Donna Summer, African American Film, Black Film, African American Politics, Black Politics, KOLUMN Magazine, KOLUMN, African American News, Black News, African American Journalism, Black Journalism, African American History, Black History, African American Art, Black Art, African American Music, Black Music, African American Wealth, Black Wealth, African American Education, Black Education, Historic Black University or College, HBCU
Donna Adrian Gaines (December 31, 1948 – May 17, 2012), known professionally as Donna Summer, was an American singer and songwriter. She gained prominence during the disco era of the 1970s and became known as the "Queen of Disco", while her music gained a global following

On a good sound system, “I Feel Love” still sounds like tomorrow.

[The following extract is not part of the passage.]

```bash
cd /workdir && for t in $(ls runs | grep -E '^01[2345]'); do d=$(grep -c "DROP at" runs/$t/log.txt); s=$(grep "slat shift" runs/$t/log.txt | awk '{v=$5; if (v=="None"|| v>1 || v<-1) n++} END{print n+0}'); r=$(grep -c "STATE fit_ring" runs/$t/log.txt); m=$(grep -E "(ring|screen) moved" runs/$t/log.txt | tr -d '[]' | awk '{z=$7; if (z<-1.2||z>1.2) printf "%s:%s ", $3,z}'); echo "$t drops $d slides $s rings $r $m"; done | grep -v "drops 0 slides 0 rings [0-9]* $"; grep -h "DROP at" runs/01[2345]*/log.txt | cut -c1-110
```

The kick drum is a heartbeat, the bassline a liquid loop of synthesizer notes that never quite resolves. Above it all, Donna Summer’s voice rises and falls—pure, cool, and strangely weightless. When Giorgio Moroder first played the track in a New York club in 1977, Brian Eno reportedly told David Bowie he’d just heard the future. Decades later, critics still use almost the same language.

Summer’s catalog is so bound up with the history of disco that it’s easy to treat her as shorthand for an era: the mirror-ball queen, the sultry poster on the wall. But behind those hits was a working Black woman navigating a punishing industry, wrestling with faith and fame, and reinventing herself again and again. Her best songs trace that journey—from breathy sensuality to spiritual struggle, from club euphoria to working-class anthems.

This is the story behind those records, and how they changed pop music for good.

LaDonna Adrian Gaines was born in Boston on December 31, 1948, one of seven children in a devout, working-class family. Her father was a butcher, her mother a schoolteacher; church was non-negotiable.

Her first taste of public acclaim came at ten, when she stepped in for a missing soloist at church. In her memoir Ordinary Girl: The Journey, Summer recalls the congregation falling silent, then erupting in applause—a moment that left her certain music would be her life.

By the late 1960s, she’d joined a psychedelic rock band, moved to New York, and landed a role in the countercultural musical Hair. When producers cast her in the German-language production, she relocated to Munich, learned German, and spent years grinding in theater and studios: Hair, Godspell, Show Boat, demo sessions, background gigs.

That hustle put her in the orbit of producers Giorgio Moroder and Pete Bellotte. Together, they built a sound that would come to define the global disco era—and lay the groundwork for electronic dance music.

In 1975, the trio recorded a track initially meant as a demo: “Love to Love You.” Moroder and Bellotte wrapped Summer’s feather-light voice in strings, guitar, and a slow, throbbing groove. Casablanca Records founder Neil Bogart heard it at a party and demanded a much longer version, stretching it to a 17-minute suite that would fill the A-side of an album and the dance floors of the world.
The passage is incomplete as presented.